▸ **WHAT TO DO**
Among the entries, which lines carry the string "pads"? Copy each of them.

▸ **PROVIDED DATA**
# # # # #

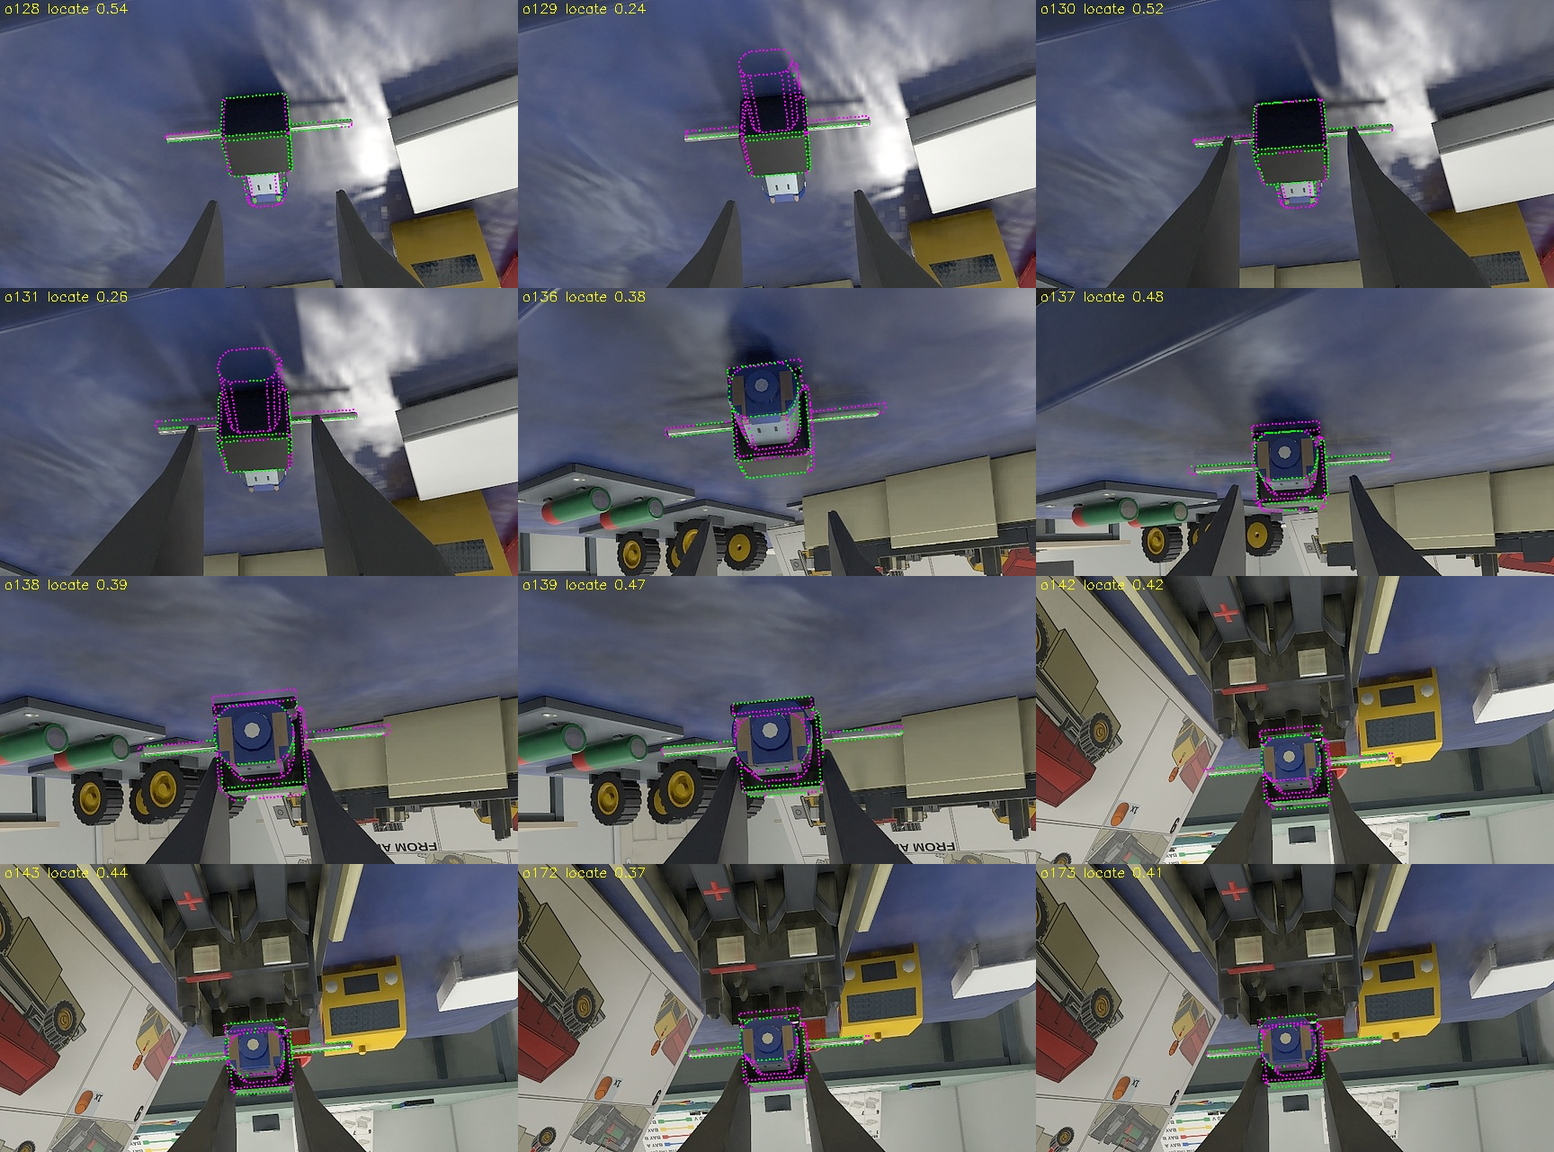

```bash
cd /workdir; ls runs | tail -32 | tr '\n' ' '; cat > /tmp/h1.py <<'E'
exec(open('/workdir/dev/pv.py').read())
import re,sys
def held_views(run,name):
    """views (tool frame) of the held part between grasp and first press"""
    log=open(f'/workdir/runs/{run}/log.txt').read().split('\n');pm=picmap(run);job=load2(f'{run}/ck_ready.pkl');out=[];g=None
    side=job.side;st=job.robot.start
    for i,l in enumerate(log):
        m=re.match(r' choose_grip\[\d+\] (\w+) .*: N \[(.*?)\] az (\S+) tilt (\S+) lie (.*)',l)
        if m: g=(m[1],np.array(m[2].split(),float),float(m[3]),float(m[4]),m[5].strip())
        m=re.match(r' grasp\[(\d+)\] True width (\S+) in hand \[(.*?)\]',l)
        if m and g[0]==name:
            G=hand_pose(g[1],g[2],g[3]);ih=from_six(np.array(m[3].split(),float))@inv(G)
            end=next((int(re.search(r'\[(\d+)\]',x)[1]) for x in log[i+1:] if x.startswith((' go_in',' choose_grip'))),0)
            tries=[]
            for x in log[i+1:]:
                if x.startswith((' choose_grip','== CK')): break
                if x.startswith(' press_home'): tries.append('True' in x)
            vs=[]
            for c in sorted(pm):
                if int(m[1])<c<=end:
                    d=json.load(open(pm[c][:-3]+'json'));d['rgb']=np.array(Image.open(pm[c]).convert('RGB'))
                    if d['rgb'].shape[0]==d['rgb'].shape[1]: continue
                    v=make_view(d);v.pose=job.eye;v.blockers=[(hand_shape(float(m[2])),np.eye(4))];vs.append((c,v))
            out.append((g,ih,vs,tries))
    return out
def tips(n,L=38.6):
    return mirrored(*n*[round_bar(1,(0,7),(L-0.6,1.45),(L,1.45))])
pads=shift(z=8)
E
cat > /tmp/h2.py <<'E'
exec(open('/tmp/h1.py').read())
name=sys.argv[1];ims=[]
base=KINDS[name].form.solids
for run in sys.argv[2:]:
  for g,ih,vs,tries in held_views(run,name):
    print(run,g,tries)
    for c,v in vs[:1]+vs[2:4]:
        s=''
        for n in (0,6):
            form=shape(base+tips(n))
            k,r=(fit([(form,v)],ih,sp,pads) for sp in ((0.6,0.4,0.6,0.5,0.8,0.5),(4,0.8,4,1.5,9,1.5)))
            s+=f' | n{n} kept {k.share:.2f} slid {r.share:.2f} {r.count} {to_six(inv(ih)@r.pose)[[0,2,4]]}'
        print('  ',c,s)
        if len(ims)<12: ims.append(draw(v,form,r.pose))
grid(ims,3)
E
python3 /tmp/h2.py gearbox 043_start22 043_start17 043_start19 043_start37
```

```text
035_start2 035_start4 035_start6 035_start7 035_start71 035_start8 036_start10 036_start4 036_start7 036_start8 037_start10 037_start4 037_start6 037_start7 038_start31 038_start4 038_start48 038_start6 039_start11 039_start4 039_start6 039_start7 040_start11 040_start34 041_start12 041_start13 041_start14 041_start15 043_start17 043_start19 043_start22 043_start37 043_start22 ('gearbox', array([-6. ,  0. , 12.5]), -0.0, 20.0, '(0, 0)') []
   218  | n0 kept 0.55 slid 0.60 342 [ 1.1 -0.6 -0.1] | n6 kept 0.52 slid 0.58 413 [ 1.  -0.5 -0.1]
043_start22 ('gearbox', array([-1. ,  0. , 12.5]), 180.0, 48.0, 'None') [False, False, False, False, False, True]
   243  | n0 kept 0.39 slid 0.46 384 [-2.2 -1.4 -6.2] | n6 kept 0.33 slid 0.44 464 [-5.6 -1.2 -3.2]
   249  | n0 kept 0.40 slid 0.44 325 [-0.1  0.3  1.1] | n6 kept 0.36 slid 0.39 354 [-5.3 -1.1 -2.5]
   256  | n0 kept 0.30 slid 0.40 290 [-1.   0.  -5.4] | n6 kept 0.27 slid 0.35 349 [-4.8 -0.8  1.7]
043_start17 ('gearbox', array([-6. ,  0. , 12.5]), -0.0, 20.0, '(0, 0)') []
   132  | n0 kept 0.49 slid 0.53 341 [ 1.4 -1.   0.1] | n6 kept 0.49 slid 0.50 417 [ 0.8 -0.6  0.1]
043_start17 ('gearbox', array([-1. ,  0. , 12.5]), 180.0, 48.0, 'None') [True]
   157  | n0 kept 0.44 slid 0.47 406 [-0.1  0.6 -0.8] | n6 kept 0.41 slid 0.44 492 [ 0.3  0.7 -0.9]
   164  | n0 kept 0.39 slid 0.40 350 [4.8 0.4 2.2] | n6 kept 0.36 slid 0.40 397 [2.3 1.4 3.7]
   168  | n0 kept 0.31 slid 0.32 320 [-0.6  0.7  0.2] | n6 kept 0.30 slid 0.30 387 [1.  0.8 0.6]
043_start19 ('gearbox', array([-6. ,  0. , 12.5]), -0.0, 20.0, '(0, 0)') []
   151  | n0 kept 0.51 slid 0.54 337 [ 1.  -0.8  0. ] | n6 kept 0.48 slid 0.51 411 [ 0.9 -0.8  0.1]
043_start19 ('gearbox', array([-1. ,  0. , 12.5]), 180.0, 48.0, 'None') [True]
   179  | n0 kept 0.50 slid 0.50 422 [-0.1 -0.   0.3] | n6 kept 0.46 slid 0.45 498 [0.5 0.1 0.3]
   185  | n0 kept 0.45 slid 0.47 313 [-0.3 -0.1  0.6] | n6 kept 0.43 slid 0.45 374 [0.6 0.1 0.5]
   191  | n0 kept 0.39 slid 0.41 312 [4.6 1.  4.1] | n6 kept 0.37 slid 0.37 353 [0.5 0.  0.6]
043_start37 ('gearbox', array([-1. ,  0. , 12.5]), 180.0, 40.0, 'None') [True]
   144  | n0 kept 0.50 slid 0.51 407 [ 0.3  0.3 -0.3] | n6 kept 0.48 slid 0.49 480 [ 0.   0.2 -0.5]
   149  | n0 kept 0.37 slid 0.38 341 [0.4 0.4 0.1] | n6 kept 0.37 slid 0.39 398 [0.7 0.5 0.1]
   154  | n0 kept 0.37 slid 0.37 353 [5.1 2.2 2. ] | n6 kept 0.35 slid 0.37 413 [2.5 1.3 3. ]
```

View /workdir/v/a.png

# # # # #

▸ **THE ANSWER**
pads=shift(z=8)
            k,r=(fit([(form,v)],ih,sp,pads) for sp in ((0.6,0.4,0.6,0.5,0.8,0.5),(4,0.8,4,1.5,9,1.5)))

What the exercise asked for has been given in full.